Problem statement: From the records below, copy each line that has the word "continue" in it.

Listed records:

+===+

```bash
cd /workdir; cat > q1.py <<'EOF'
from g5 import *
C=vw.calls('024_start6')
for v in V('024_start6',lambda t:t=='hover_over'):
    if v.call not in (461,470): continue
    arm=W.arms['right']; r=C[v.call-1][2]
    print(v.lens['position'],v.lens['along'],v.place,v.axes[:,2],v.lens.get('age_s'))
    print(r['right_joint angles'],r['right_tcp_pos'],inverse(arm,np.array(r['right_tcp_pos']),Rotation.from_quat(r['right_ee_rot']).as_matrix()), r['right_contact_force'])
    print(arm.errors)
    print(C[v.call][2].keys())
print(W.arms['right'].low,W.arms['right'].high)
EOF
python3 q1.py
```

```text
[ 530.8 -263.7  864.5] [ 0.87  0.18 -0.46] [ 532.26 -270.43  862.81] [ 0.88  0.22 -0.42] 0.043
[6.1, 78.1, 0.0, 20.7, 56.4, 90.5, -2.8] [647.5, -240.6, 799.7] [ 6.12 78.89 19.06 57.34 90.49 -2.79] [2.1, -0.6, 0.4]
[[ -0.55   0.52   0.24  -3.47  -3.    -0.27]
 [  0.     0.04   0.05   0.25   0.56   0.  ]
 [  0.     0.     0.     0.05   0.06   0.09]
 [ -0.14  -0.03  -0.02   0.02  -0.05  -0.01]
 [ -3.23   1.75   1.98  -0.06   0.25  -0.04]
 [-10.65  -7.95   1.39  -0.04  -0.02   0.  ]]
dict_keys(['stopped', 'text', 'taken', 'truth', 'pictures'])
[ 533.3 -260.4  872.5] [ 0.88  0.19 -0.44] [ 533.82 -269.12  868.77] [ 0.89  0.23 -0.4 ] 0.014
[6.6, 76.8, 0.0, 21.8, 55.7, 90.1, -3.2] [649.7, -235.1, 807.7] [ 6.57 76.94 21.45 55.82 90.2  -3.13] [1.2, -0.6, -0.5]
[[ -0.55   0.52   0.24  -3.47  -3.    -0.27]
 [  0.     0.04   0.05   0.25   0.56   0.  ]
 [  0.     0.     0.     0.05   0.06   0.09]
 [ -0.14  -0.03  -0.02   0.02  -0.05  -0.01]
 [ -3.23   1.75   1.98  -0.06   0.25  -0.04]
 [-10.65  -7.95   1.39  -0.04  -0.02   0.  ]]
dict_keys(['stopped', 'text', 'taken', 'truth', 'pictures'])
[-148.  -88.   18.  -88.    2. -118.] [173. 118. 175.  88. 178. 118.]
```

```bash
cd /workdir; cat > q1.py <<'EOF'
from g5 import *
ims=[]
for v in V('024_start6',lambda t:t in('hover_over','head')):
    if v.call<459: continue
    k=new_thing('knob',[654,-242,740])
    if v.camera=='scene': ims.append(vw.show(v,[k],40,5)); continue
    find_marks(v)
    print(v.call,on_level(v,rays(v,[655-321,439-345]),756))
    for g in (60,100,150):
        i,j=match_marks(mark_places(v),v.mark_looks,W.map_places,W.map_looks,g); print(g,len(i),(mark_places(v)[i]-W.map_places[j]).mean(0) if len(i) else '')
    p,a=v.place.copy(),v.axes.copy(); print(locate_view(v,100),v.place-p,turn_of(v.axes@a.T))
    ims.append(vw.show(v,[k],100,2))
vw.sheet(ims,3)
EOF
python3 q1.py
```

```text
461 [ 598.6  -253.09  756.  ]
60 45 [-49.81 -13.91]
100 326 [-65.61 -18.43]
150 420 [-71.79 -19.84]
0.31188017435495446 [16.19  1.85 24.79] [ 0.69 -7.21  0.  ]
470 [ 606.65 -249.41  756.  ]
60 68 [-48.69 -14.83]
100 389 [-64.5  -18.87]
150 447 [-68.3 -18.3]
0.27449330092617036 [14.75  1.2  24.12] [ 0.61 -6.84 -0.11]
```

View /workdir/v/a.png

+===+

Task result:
    if v.call not in (461,470): continue
    if v.call<459: continue
    if v.camera=='scene': ims.append(vw.show(v,[k],40,5)); continue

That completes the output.